The ship hit the ground. It stopped. They had landed again. They were still the same. And …
“Turn on the spotlight,” Ross told them.
Mason threw the switch. They all crowded to the port. Mason wondered for a second how Ross could possibly have landed in the same spot. He hadn’t even appeared to be following the calculations made on the last landing.
They looked out.
Mickey stopped breathing. And Ross’s mouth fell open.
The wreckage was still there.
They had landed in the same place and they had found the wrecked ship still there. Mason turned away from the port and stumbled over the deck. He felt lost, a victim of some terrible universal prank, a man accursed.
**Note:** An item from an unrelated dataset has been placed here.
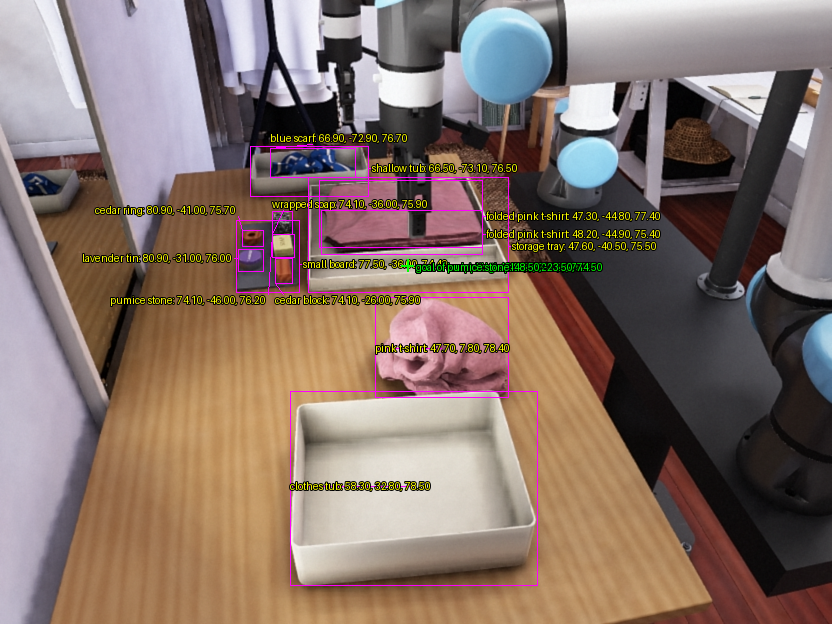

“You said…” Mickey said to the captain.
Ross just looked out of the port with unbelieving eyes.
“Now we’ll go up again,” Mickey said, grinding his teeth. “And we’ll really crash this time. And we’ll be killed. Just like those … those…”
Ross didn’t speak. He stared out of the port at the refutation of his last clinging hope. He felt hollow, void of all faith in belief in sensible things.
Then Mason spoke.
“We’re not going to crash –” he said somberly –”ever.”
“What?”
Mickey was looking at him. Ross turned and looked too.
“Why don’t we stop kidding ourselves?” Mason said. “We all know what it is, don’t we?”
He was thinking of what Ross had said just a moment before. About the senses giving evidence of what was believed. Even if there was nothing there at all …
Then, in a split second, with the knowledge, he saw Ross and he saw Carter. As they were. And he took a short shuddering breath, a last breath until illusion would bring breath and flesh again.
“Progress,” he said bitterly, and his voice was an aching whisper in the phantom ship. “The Flying Dutchman takes to the universe.”